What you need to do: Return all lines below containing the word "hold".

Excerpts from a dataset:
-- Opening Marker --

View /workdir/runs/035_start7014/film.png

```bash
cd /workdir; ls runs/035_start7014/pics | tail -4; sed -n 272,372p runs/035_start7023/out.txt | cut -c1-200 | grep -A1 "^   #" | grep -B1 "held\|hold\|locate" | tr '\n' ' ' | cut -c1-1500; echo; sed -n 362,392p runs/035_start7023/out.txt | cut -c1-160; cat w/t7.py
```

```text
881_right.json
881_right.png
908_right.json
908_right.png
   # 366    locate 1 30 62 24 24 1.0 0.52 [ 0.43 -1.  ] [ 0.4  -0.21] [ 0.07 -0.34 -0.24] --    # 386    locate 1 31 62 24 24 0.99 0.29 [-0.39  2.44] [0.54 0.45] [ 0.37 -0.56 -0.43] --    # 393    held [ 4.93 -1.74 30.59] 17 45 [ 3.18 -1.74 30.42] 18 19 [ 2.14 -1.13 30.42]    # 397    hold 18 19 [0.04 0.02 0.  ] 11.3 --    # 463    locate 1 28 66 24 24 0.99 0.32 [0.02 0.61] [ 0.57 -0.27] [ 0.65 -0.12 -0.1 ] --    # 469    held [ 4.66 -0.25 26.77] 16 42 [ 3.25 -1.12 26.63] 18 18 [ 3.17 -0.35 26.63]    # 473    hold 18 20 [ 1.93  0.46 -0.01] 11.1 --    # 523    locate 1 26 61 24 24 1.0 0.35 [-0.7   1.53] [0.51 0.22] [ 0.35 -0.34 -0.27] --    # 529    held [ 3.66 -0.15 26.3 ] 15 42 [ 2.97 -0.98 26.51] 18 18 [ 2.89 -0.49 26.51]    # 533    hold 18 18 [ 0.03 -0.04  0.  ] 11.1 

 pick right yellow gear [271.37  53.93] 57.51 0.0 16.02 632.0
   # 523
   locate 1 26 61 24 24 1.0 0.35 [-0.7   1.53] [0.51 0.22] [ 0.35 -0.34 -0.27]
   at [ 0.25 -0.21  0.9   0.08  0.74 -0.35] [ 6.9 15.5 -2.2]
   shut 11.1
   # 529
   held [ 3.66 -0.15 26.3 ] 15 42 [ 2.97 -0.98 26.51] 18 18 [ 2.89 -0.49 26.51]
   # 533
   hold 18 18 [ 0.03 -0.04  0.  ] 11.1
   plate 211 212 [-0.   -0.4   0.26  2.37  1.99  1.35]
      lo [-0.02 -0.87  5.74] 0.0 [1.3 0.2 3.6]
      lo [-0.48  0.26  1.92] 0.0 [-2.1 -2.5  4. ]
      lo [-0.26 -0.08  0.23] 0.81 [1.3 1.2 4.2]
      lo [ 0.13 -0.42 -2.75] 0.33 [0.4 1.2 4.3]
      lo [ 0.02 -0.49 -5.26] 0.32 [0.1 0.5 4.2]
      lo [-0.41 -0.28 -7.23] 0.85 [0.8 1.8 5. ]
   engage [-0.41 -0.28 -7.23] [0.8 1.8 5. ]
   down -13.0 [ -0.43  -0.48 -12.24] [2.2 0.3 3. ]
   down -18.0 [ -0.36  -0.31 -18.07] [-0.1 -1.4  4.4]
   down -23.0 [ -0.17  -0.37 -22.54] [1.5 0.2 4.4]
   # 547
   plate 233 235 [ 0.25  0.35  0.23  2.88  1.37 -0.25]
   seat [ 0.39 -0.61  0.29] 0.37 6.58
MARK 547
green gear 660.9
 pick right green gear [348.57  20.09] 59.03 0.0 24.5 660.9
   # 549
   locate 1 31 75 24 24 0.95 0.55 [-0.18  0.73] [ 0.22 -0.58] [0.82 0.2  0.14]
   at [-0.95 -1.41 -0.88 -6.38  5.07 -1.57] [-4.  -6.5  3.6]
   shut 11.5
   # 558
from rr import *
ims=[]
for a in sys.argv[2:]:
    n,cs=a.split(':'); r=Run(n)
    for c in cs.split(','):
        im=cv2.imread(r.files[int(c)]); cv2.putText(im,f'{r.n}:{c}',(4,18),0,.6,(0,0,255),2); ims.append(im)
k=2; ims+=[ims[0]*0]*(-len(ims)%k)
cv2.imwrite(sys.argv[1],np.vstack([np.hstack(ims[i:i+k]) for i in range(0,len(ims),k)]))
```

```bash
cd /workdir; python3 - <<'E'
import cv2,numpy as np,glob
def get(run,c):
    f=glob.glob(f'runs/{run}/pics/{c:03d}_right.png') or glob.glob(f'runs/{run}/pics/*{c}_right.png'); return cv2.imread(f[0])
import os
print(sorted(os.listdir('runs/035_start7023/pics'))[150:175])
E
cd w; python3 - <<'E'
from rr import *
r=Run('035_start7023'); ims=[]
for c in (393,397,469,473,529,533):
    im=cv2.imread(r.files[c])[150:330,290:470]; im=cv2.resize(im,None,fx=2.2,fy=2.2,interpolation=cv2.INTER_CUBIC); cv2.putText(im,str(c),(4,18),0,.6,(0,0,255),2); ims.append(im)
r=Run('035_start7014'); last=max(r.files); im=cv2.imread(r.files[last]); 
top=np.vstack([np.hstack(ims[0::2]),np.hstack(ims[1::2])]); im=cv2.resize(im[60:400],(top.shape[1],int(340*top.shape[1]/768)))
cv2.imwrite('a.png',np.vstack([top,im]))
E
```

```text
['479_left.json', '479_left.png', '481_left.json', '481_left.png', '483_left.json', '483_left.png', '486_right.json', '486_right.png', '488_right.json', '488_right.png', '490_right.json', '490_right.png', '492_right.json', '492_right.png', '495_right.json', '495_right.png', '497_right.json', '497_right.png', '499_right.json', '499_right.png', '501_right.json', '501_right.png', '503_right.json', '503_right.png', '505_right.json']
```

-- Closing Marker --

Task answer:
cd /workdir; ls runs/035_start7014/pics | tail -4; sed -n 272,372p runs/035_start7023/out.txt | cut -c1-200 | grep -A1 "^   #" | grep -B1 "held\|hold\|locate" | tr '\n' ' ' | cut -c1-1500; echo; sed -n 362,392p runs/035_start7023/out.txt | cut -c1-160; cat w/t7.py
   # 366    locate 1 30 62 24 24 1.0 0.52 [ 0.43 -1.  ] [ 0.4  -0.21] [ 0.07 -0.34 -0.24] --    # 386    locate 1 31 62 24 24 0.99 0.29 [-0.39  2.44] [0.54 0.45] [ 0.37 -0.56 -0.43] --    # 393    held [ 4.93 -1.74 30.59] 17 45 [ 3.18 -1.74 30.42] 18 19 [ 2.14 -1.13 30.42]    # 397    hold 18 19 [0.04 0.02 0.  ] 11.3 --    # 463    locate 1 28 66 24 24 0.99 0.32 [0.02 0.61] [ 0.57 -0.27] [ 0.65 -0.12 -0.1 ] --    # 469    held [ 4.66 -0.25 26.77] 16 42 [ 3.25 -1.12 26.63] 18 18 [ 3.17 -0.35 26.63]    # 473    hold 18 20 [ 1.93  0.46 -0.01] 11.1 --    # 523    locate 1 26 61 24 24 1.0 0.35 [-0.7   1.53] [0.51 0.22] [ 0.35 -0.34 -0.27] --    # 529    held [ 3.66 -0.15 26.3 ] 15 42 [ 2.97 -0.98 26.51] 18 18 [ 2.89 -0.49 26.51]    # 533    hold 18 18 [ 0.03 -0.04  0.  ] 11.1 
   hold 18 18 [ 0.03 -0.04  0.  ] 11.1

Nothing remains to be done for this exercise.